Peptide ELISA: Antibody detection limit dilution 1/1000.
WB: Use at a concentration of 1 - 3 µg/ml. Detects a band of approximately 57 kDa (predicted molecular weight: 57 kDa).
Not yet tested in other applications.
Optimal dilutions/concentrations should be determined by the end user.

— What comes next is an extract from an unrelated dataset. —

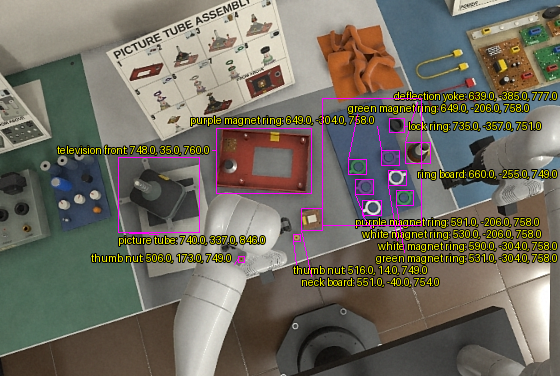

After binding acetylcholine, the AChR responds by an extensive change in conformation that affects all subunits and leads to opening of an ion-conducting channel across the plasma membrane.
Involvement in disease
Defects in CHRNB1 are a cause of congenital myasthenic syndrome slow-channel type (SCCMS) [MIM:601462]. SCCMS is the most common congenital myasthenic syndrome. Congenital myasthenic syndromes are characterized by muscle weakness affecting the axial and limb muscles (with hypotonia in early-onset forms), the ocular muscles (leading to ptosis and ophthalmoplegia), and the facial and bulbar musculature (affecting sucking and swallowing, and leading to dysphonia). The symptoms fluctuate and worsen with physical effort. SCCMS is caused by kinetic abnormalities of the AChR, resulting in prolonged endplate currents and prolonged AChR channel opening episodes. Defects in CHRNB1 are a cause of congenital myasthenic syndrome with acetylcholine receptor deficiency (ACHRDCMS) [MIM:608931]. ACHRDCMS is a post-synaptic congenital myasthenic syndrome. Mutations underlying AChR deficiency cause a 'loss of function' and show recessive inheritance.
Belongs to the ligand-gated ion channel (TC 1.A.9) family. Acetylcholine receptor (TC 1.A.9.1) subfamily. Beta-1/CHRNB1 sub-subfamily.